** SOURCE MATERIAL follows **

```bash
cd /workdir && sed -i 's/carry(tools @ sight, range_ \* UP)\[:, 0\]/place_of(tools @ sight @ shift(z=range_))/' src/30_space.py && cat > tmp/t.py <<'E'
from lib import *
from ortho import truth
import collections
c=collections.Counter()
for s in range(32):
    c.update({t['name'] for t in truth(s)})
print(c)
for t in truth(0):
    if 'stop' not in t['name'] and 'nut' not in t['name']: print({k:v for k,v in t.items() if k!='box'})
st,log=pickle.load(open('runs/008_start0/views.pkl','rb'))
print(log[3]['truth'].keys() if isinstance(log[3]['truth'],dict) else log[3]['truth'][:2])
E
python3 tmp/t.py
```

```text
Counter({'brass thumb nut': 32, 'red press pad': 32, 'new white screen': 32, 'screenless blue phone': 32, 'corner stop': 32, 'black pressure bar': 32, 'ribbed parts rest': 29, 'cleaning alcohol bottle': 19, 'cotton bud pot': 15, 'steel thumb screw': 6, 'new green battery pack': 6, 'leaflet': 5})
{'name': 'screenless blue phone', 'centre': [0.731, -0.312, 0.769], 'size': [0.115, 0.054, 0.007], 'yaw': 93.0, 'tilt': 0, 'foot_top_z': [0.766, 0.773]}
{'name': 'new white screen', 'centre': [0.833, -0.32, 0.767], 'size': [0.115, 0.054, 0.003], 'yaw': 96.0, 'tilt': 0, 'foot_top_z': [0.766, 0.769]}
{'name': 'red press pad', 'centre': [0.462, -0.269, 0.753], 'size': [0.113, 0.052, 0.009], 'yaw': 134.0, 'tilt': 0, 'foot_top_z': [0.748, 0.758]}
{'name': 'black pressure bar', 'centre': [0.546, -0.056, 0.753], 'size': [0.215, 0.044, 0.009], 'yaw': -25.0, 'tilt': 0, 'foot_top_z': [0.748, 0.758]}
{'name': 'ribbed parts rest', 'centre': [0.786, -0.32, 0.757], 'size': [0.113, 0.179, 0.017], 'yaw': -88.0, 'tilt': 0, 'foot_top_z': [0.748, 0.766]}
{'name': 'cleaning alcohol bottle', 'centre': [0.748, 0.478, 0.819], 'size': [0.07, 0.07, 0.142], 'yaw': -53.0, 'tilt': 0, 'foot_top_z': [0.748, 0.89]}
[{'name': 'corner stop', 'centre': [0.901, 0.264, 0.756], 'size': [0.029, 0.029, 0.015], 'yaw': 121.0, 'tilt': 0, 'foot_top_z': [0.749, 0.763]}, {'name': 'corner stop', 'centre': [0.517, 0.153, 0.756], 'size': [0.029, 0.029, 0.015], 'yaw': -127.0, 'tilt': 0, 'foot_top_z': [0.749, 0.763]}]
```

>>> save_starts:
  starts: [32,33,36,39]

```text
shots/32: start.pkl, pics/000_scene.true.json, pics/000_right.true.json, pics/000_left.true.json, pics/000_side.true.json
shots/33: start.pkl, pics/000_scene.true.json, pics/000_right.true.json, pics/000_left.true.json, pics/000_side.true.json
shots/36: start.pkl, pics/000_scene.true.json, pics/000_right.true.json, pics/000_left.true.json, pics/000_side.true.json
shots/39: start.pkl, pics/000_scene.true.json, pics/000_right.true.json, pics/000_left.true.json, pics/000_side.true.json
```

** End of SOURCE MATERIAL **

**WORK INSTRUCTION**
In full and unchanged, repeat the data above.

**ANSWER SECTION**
```bash
cd /workdir && sed -i 's/carry(tools @ sight, range_ \* UP)\[:, 0\]/place_of(tools @ sight @ shift(z=range_))/' src/30_space.py && cat > tmp/t.py <<'E'
from lib import *
from ortho import truth
import collections
c=collections.Counter()
for s in range(32):
    c.update({t['name'] for t in truth(s)})
print(c)
for t in truth(0):
    if 'stop' not in t['name'] and 'nut' not in t['name']: print({k:v for k,v in t.items() if k!='box'})
st,log=pickle.load(open('runs/008_start0/views.pkl','rb'))
print(log[3]['truth'].keys() if isinstance(log[3]['truth'],dict) else log[3]['truth'][:2])
E
python3 tmp/t.py
```

```text
Counter({'brass thumb nut': 32, 'red press pad': 32, 'new white screen': 32, 'screenless blue phone': 32, 'corner stop': 32, 'black pressure bar': 32, 'ribbed parts rest': 29, 'cleaning alcohol bottle': 19, 'cotton bud pot': 15, 'steel thumb screw': 6, 'new green battery pack': 6, 'leaflet': 5})
{'name': 'screenless blue phone', 'centre': [0.731, -0.312, 0.769], 'size': [0.115, 0.054, 0.007], 'yaw': 93.0, 'tilt': 0, 'foot_top_z': [0.766, 0.773]}
{'name': 'new white screen', 'centre': [0.833, -0.32, 0.767], 'size': [0.115, 0.054, 0.003], 'yaw': 96.0, 'tilt': 0, 'foot_top_z': [0.766, 0.769]}
{'name': 'red press pad', 'centre': [0.462, -0.269, 0.753], 'size': [0.113, 0.052, 0.009], 'yaw': 134.0, 'tilt': 0, 'foot_top_z': [0.748, 0.758]}
{'name': 'black pressure bar', 'centre': [0.546, -0.056, 0.753], 'size': [0.215, 0.044, 0.009], 'yaw': -25.0, 'tilt': 0, 'foot_top_z': [0.748, 0.758]}
{'name': 'ribbed parts rest', 'centre': [0.786, -0.32, 0.757], 'size': [0.113, 0.179, 0.017], 'yaw': -88.0, 'tilt': 0, 'foot_top_z': [0.748, 0.766]}
{'name': 'cleaning alcohol bottle', 'centre': [0.748, 0.478, 0.819], 'size': [0.07, 0.07, 0.142], 'yaw': -53.0, 'tilt': 0, 'foot_top_z': [0.748, 0.89]}
[{'name': 'corner stop', 'centre': [0.901, 0.264, 0.756], 'size': [0.029, 0.029, 0.015], 'yaw': 121.0, 'tilt': 0, 'foot_top_z': [0.749, 0.763]}, {'name': 'corner stop', 'centre': [0.517, 0.153, 0.756], 'size': [0.029, 0.029, 0.015], 'yaw': -127.0, 'tilt': 0, 'foot_top_z': [0.749, 0.763]}]
```

>>> save_starts:
  starts: [32,33,36,39]

```text
shots/32: start.pkl, pics/000_scene.true.json, pics/000_right.true.json, pics/000_left.true.json, pics/000_side.true.json
shots/33: start.pkl, pics/000_scene.true.json, pics/000_right.true.json, pics/000_left.true.json, pics/000_side.true.json
shots/36: start.pkl, pics/000_scene.true.json, pics/000_right.true.json, pics/000_left.true.json, pics/000_side.true.json
shots/39: start.pkl, pics/000_scene.true.json, pics/000_right.true.json, pics/000_left.true.json, pics/000_side.true.json
```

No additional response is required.